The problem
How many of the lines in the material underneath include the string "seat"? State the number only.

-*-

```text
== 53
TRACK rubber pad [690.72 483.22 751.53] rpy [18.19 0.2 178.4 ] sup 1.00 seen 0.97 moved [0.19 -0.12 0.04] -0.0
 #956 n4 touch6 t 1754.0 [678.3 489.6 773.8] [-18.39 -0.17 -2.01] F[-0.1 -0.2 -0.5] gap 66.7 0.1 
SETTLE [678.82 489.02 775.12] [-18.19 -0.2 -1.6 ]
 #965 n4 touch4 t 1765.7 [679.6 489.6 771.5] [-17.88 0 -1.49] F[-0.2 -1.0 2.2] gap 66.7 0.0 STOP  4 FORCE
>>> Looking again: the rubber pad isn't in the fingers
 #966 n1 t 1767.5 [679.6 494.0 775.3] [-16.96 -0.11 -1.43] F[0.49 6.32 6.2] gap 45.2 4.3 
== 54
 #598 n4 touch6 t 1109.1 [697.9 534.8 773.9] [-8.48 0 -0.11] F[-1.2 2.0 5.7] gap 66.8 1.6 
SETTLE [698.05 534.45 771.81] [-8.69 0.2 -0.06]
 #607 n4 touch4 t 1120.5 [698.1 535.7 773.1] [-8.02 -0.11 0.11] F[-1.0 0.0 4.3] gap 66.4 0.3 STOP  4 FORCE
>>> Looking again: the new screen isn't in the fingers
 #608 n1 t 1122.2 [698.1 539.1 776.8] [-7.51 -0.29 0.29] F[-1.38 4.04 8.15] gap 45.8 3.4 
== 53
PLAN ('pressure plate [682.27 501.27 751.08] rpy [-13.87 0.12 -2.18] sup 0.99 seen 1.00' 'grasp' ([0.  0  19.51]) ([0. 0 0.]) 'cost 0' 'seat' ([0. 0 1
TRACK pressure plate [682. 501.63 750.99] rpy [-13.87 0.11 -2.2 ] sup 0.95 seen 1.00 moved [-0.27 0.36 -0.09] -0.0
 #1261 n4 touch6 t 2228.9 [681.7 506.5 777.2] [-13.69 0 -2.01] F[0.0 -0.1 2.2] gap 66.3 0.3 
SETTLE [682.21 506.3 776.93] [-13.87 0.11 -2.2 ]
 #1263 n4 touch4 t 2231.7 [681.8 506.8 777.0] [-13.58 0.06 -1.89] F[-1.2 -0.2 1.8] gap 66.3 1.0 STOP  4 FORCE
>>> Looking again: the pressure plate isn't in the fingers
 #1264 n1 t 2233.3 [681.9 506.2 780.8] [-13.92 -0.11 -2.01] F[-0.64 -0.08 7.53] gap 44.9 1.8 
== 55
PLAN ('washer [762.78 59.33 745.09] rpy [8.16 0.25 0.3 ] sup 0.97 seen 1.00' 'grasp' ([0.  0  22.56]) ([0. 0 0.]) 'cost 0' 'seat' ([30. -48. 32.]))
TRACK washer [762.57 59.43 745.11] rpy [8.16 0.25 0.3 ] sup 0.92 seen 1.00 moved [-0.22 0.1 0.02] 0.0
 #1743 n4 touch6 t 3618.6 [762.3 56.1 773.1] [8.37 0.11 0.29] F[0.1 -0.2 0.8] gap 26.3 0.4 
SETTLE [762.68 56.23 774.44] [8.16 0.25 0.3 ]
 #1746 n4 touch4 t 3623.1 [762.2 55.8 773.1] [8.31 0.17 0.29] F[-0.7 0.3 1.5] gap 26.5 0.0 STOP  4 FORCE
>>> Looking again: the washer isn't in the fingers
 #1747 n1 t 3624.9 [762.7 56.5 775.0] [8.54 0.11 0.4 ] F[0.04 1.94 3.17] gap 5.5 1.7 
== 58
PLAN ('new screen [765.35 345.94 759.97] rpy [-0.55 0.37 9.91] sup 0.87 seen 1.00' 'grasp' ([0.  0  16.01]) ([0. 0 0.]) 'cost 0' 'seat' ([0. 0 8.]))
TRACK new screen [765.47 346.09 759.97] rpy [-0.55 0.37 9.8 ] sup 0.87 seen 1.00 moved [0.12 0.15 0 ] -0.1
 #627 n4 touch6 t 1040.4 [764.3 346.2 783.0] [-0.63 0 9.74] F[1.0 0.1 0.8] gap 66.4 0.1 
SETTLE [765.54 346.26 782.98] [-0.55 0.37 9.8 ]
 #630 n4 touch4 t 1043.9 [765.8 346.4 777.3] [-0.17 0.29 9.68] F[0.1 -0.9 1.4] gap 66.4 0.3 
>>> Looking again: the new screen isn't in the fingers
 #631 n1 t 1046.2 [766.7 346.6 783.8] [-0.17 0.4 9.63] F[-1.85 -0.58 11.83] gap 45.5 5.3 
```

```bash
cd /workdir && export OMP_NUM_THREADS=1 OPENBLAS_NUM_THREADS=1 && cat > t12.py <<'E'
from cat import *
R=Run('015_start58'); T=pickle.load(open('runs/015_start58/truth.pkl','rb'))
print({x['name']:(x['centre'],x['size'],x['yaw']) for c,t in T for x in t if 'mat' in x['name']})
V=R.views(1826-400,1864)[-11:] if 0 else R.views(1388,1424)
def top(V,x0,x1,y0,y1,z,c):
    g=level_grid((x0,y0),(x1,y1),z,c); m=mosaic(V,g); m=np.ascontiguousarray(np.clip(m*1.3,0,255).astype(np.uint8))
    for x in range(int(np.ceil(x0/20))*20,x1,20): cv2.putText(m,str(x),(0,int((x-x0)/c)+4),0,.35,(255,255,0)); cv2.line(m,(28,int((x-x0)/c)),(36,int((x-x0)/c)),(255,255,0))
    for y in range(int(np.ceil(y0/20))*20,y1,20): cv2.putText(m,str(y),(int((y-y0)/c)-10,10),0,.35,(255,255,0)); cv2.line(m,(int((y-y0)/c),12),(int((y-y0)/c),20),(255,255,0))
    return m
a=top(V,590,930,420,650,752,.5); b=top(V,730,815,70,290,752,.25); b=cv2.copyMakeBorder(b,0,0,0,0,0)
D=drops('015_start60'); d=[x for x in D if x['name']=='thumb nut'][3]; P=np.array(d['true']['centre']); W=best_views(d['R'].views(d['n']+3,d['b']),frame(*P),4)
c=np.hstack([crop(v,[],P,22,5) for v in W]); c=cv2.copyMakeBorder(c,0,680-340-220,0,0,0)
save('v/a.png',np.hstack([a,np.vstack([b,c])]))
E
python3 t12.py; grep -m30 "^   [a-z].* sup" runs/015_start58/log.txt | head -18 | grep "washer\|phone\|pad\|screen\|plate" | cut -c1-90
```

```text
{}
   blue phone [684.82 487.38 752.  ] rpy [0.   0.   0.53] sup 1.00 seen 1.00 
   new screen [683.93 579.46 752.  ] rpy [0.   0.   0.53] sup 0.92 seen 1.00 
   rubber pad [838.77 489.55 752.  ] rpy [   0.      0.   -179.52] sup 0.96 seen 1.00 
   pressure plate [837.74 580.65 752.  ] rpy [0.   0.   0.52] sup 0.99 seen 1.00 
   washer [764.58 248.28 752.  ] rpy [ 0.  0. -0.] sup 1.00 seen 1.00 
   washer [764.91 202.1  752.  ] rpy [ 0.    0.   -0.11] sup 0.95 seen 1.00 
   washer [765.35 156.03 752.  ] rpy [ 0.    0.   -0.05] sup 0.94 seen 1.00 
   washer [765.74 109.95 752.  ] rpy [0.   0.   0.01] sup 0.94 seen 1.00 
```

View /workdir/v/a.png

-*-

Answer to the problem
3